The Forgotten Judges
THE FORGOTTEN JUDGES
I had forgotten them because it was long ago
But nothing is forgotten
It is all written in the book
The great ledger showing credits and debits
Used to think of Judgement as being
A guy in a white beard totting up
The debits and credits and then awarding
Some sort of final gift based on the balance
Now it has suddenly become clear that
There will be perhaps a small handful of
People from the past, now long gone,
Facing me as I approach the teller’s grille
They stop me as I try to join the line,
And draw me aside to their small group
I can’t remember them - but they remember me
An old woman all wet from the rain,
Two guys looking down-and-out without jobs or hope
A schoolkid with broken glasses from some class of losers
And an African child, way too thin to be healthy.
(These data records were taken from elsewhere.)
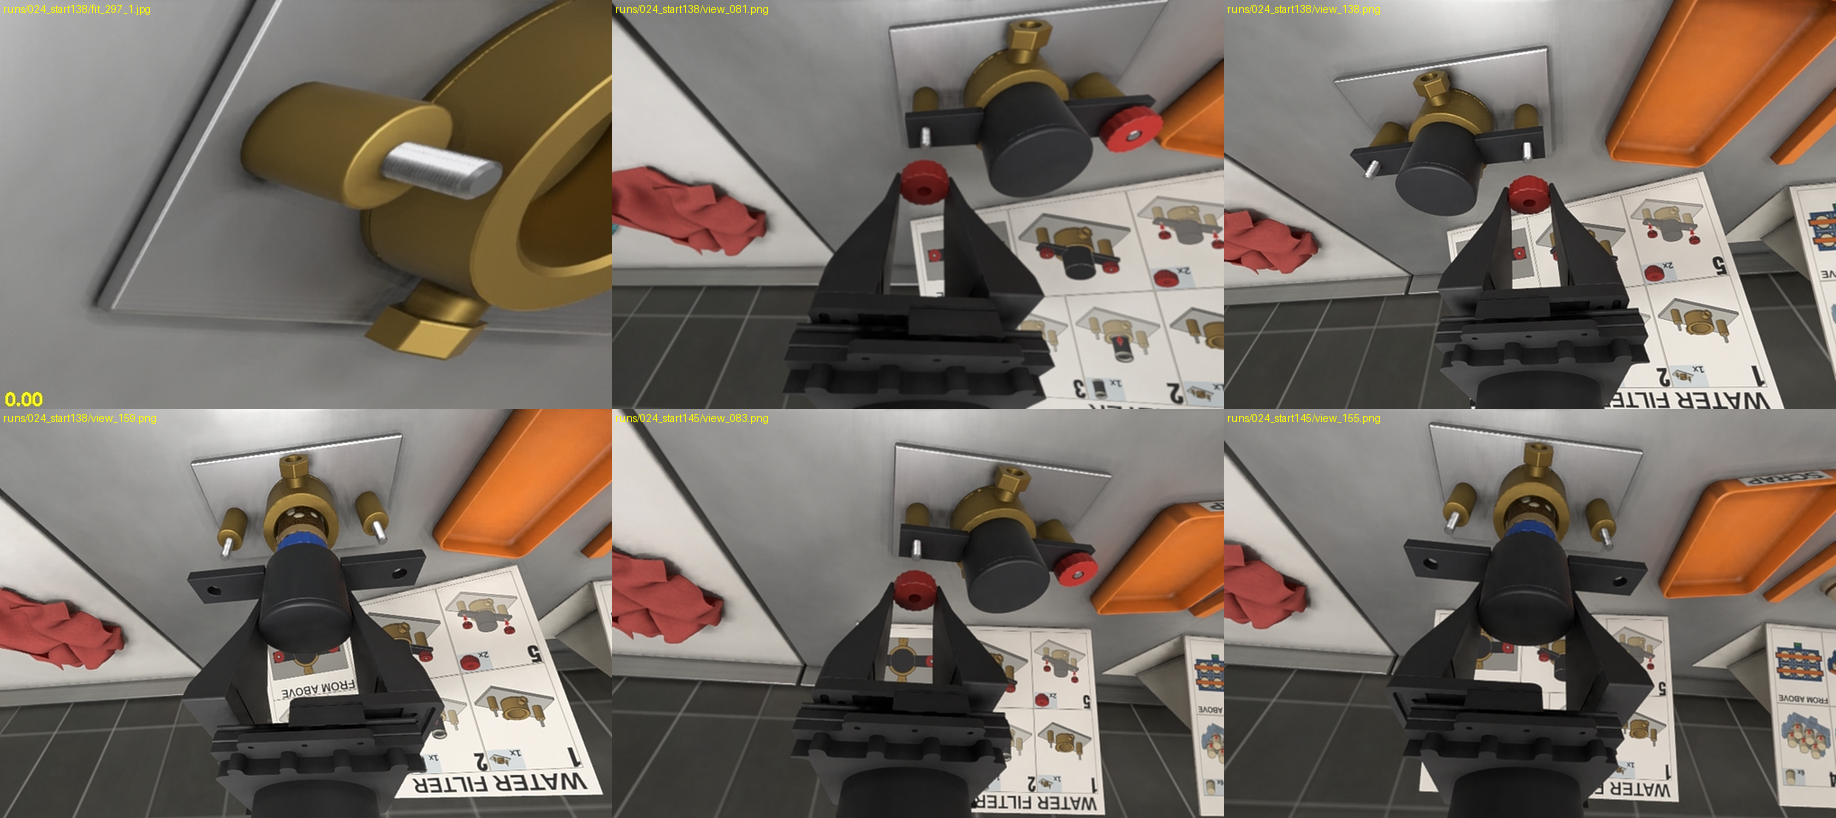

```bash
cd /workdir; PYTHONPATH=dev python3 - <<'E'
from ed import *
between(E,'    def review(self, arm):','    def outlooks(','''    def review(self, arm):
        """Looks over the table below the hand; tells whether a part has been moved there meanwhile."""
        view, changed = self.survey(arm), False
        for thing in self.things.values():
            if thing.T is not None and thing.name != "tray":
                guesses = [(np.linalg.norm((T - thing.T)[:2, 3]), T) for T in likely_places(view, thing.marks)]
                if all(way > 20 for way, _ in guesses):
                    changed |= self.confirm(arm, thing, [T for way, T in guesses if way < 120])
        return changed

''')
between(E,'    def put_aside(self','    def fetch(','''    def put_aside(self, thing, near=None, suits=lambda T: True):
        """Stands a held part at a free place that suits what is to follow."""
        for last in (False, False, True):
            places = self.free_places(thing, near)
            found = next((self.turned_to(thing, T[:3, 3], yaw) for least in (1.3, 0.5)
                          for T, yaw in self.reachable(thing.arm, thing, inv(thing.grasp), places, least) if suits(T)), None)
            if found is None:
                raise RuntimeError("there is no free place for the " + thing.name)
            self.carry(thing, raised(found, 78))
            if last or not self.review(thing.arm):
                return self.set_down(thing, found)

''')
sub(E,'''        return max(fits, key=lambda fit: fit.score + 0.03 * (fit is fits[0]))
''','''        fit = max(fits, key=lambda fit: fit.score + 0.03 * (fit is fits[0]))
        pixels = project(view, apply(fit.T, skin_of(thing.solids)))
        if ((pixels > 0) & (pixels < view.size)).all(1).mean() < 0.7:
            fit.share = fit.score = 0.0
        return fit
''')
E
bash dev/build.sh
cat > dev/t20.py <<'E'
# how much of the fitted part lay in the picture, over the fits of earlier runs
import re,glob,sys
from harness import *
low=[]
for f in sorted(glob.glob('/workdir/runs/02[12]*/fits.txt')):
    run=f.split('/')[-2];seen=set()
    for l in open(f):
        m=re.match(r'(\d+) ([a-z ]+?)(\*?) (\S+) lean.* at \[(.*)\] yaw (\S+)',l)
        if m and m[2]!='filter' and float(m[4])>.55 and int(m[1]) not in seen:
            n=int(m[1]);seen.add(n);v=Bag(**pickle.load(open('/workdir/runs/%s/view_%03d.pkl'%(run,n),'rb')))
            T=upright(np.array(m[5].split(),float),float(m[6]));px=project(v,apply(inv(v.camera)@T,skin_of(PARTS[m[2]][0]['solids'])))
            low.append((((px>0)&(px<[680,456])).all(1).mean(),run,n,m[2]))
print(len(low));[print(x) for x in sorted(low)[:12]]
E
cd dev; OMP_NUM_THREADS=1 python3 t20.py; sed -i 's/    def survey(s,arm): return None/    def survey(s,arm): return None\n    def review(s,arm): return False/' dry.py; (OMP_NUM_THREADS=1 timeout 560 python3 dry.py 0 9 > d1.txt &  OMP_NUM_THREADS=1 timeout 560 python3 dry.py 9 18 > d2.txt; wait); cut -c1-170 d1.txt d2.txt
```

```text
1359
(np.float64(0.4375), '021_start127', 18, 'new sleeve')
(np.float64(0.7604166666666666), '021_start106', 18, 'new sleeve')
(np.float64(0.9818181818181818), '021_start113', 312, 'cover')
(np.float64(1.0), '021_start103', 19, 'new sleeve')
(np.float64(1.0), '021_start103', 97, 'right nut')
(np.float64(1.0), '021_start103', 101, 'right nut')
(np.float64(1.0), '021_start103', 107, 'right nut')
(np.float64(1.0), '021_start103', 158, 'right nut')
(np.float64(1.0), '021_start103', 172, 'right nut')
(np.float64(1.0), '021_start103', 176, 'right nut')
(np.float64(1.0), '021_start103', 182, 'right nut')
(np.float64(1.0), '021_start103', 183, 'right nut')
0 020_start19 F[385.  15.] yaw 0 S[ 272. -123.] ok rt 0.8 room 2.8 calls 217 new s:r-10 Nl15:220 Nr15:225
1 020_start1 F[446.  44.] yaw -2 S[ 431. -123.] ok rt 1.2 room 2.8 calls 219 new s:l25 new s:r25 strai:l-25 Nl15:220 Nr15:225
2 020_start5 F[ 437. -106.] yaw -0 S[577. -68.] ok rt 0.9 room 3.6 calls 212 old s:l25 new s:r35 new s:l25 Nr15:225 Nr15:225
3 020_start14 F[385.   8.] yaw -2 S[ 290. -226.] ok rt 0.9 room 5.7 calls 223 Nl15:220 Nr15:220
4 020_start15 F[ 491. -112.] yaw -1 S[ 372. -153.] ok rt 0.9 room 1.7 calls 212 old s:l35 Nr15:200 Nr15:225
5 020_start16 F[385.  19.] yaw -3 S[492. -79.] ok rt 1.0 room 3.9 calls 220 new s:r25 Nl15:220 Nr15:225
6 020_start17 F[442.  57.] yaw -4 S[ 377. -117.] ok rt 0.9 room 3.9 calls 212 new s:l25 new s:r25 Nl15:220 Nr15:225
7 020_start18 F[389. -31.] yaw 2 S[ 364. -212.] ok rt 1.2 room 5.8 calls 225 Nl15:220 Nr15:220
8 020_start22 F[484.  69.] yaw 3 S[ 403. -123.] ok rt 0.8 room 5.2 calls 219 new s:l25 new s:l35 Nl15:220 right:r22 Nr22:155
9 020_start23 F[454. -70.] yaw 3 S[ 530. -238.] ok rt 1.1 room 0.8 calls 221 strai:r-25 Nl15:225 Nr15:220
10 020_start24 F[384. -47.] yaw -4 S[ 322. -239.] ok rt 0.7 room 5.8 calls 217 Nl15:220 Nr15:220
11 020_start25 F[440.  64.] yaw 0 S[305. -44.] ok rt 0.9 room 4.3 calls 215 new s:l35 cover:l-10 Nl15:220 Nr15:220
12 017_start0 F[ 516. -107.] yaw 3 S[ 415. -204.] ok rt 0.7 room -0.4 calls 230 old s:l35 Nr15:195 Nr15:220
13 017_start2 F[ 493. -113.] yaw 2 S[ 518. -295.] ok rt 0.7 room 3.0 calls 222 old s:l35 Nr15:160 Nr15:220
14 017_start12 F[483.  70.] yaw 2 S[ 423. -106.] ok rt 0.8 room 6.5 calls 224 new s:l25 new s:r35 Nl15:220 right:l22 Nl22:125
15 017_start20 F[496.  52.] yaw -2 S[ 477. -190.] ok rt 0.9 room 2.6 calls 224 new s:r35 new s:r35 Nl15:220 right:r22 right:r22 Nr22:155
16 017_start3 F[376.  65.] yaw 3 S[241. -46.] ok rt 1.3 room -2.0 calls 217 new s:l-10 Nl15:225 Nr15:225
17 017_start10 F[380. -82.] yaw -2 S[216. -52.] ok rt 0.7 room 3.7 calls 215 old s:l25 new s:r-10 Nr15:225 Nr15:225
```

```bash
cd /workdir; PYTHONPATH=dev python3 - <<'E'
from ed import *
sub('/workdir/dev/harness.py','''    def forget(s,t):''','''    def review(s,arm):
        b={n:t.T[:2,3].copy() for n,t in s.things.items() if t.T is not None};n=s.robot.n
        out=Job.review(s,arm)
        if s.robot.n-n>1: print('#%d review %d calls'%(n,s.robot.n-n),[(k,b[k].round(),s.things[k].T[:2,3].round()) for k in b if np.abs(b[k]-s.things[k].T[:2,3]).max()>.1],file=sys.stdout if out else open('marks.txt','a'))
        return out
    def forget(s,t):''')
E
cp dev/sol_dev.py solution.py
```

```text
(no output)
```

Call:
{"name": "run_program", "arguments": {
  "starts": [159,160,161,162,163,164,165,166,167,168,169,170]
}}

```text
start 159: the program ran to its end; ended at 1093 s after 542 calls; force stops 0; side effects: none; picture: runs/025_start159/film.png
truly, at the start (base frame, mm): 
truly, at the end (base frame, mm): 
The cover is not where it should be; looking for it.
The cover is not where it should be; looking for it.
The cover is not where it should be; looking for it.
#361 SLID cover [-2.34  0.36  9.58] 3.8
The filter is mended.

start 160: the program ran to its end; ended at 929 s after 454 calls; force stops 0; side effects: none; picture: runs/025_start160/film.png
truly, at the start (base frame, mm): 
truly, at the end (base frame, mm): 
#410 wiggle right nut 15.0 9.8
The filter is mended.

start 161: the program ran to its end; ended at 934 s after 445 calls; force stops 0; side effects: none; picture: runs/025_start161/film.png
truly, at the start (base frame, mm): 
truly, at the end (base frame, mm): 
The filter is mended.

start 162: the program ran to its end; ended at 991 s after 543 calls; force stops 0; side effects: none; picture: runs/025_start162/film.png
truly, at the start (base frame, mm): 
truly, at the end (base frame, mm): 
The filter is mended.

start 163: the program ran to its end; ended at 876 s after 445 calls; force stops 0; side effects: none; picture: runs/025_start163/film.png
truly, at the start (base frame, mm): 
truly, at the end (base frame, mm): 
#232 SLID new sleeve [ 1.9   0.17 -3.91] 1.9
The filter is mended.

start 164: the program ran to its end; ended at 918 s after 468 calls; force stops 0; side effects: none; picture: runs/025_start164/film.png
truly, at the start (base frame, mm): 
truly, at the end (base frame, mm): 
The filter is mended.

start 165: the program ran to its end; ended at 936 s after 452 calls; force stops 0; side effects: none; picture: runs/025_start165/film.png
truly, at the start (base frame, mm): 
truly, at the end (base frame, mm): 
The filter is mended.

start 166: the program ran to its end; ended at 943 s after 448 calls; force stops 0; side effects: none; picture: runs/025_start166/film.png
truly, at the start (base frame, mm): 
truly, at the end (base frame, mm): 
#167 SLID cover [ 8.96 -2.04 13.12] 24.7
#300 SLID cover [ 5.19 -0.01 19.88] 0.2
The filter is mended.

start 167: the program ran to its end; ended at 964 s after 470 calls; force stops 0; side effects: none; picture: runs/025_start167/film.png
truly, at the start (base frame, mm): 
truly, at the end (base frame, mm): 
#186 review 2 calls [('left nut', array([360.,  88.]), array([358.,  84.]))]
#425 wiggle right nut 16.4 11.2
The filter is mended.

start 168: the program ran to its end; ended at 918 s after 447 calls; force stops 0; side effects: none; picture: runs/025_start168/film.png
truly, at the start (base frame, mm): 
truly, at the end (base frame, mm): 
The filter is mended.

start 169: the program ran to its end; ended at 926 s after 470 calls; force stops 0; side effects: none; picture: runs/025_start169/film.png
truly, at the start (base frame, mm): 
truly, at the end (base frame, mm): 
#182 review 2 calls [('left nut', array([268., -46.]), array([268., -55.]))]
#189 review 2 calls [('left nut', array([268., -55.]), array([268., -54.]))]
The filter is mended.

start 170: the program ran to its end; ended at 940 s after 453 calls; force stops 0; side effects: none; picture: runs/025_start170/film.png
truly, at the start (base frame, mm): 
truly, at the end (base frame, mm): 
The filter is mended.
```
They all smiled and talked about incidents
Where I had touched their lives somehow.
With my weekly cheque, the African had survived and become an engineer.
Glasses-kid graduated school, grew up and found a wife in Chicago.
One old guy had died soon after I met him,
But with a warm meal inside his belly and hope.
Other guy liked the job I got him in some recycling place.
Old woman had spent my cash on lessons for her grandson -
Every bag of her pickled cabbage I bought on that windy wet street
Sent him to school and he earned enough to look after her
In her older years, much to her relief.
I said I was glad to see them again, looking so well.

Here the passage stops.